On the dynamics of contact Hamiltonian systems II: Variational construction of asymptotic orbits

TL;DR

This paper investigates the behavior of action minimizing orbits in contact Hamiltonian systems without the monotonicity assumption, establishing the existence of asymptotic and heteroclinic orbits connecting invariant sets associated with solutions to the Hamilton-Jacobi equation.

Contribution

It extends the analysis of contact Hamiltonian systems by constructing semi-infinite and heteroclinic orbits without the monotonicity condition, using an extended characteristic method.

Findings

Existence of semi-infinite orbits asymptotic to invariant sets.

Construction of heteroclinic orbits between invariant sets.

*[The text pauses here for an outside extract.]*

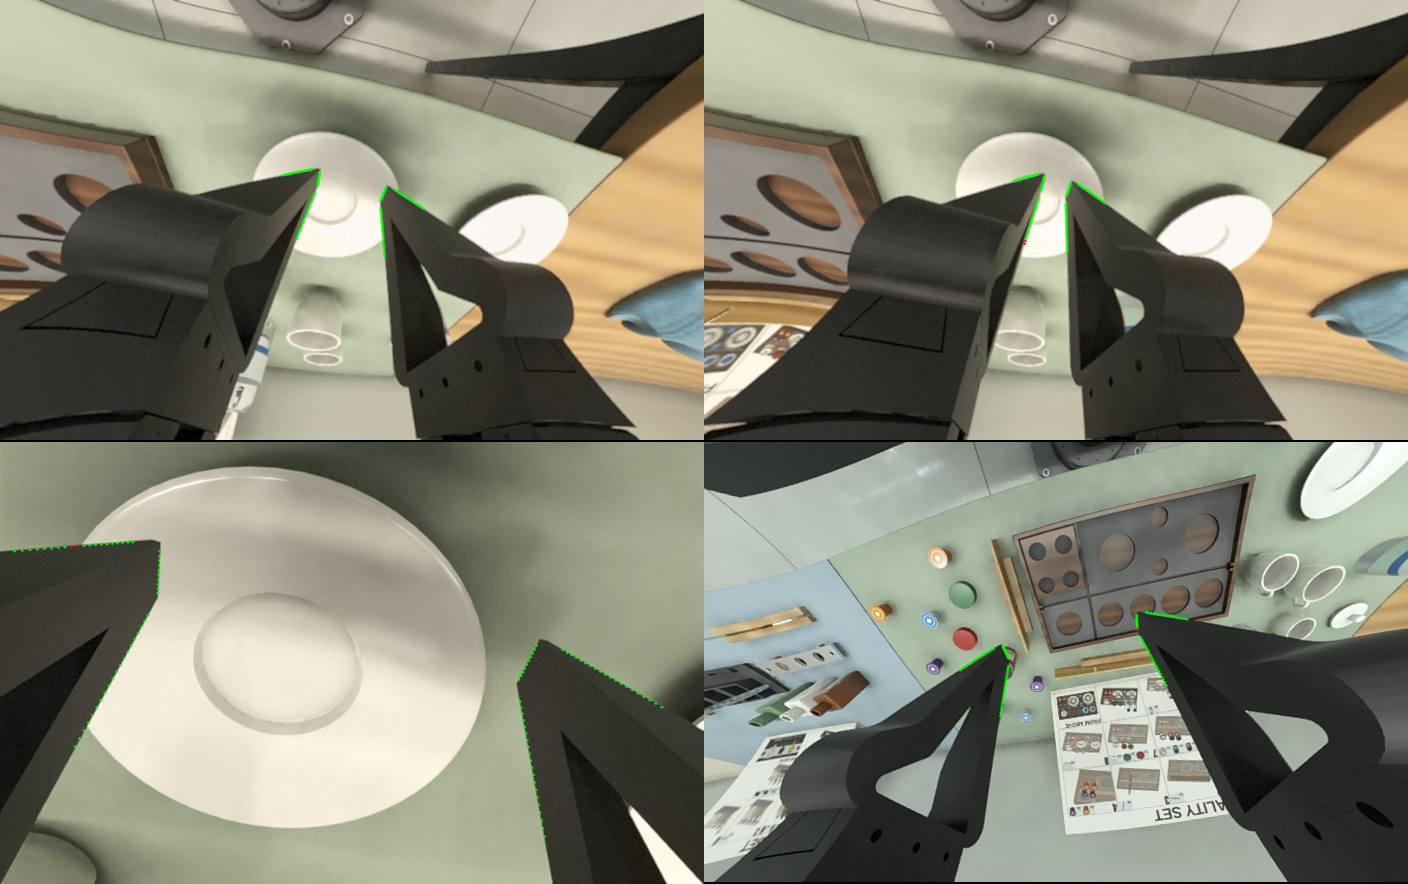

Extension of characteristic method for contact Hamiltonian systems.

Abstract

This paper is a continuation of our study of the dynamics of contact Hamiltonian systems in \cite{JY}, but without monotonicity assumption. Due to the complexity of general cases, we focus on the behavior of action minimizing orbits. We pick out certain action minimizing invariant sets $\{\widetilde{\mathcal{N}}_u\}$ in the phase space naturally stratified by solutions $u$ to the corresponding Hamilton-Jacobi equation. Using an extension of characteristic method, we establish the existence of semi-infinite orbits that is asymptotic to some $\widetilde{\mathcal{N}}_u$ and heteroclinic orbits between $\widetilde{\mathcal{N}}_u$ and $\widetilde{\mathcal{N}}_v$ for two different solutions $u$ and $v$.